İslam bir dinin adıdır, dolayısıyla aktörlere endeksli bir tanım olarak müslüman köktenciliği kavramını öne çıkarmak gerekir. köktendincilik veya Radikal İslam, İslami kavramların uç derecede muhafazakâr yorumu için kullanılmaktadır. İslami köktendincilikte Kur'an'ın ve hadislerin yoruma yer bırakmadan, tam anlamıyla kelimesi kelimesine uygulanması esastır. İslami köktendincilik sadece İslamın bireysel uygulamalarıyla ilgili olabileceği gibi, cemaatler veya daha büyük sosyal gruplar seviyesinde de olabilir. İslami köktendincilik, çoğunlukla Müslüman ülkelerde yer alan çok sayıda dinî hareket ve politik partiyi tanımlamakta kullanılmaktadır.
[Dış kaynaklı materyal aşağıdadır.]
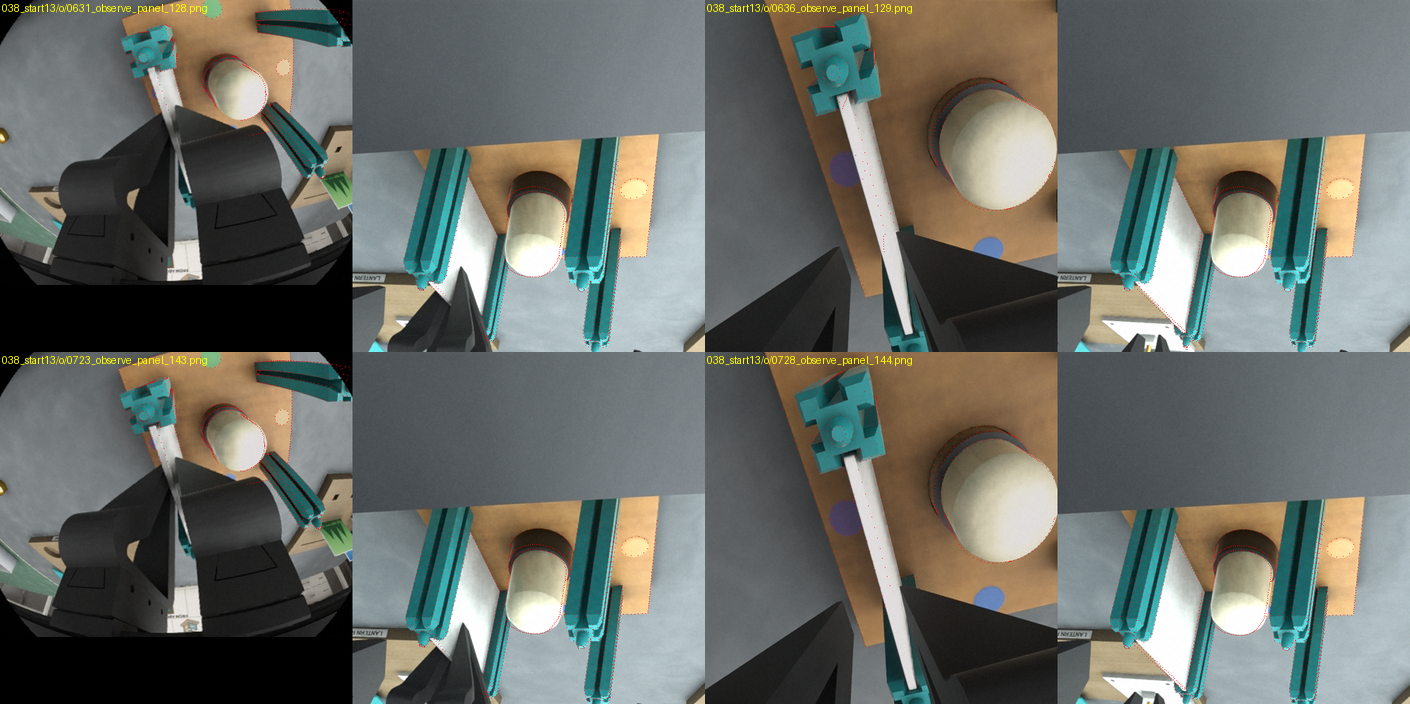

El-Kaide ve Hizbullah gibi bazı radikal İslamcı gruplar ise çok sayıda ülke tarafından terörist olarak tanımlanmaktadır. İslami köktendincilik terimi zaman zaman İslamî kuralların Batı ülkelerinde devletin seküler kanunlarının üstünde tutulması isteklerini kapsayacak şekilde de kullanılır.

Köktendinci şiddet

Köktendinci şiddet, yaptığı yıkıcı eylemleri bir dine dayayan şiddet türüne verilen addır.

Şiddet her ne kadar semavi dinlerin öğretilerinde doğrudan yer almasa da kutsal metinlerde geçen çeşitli salıkların şiddeti gerçekleştirenin kendisi tarafından ya da dinde imtiyaz sahibi zümreler tarafından, planlanan şiddete alet olmak için gönüllü olan bir cemaate kötü amaç doğrultusunda yorumlanmasıyla ortaya çıkar.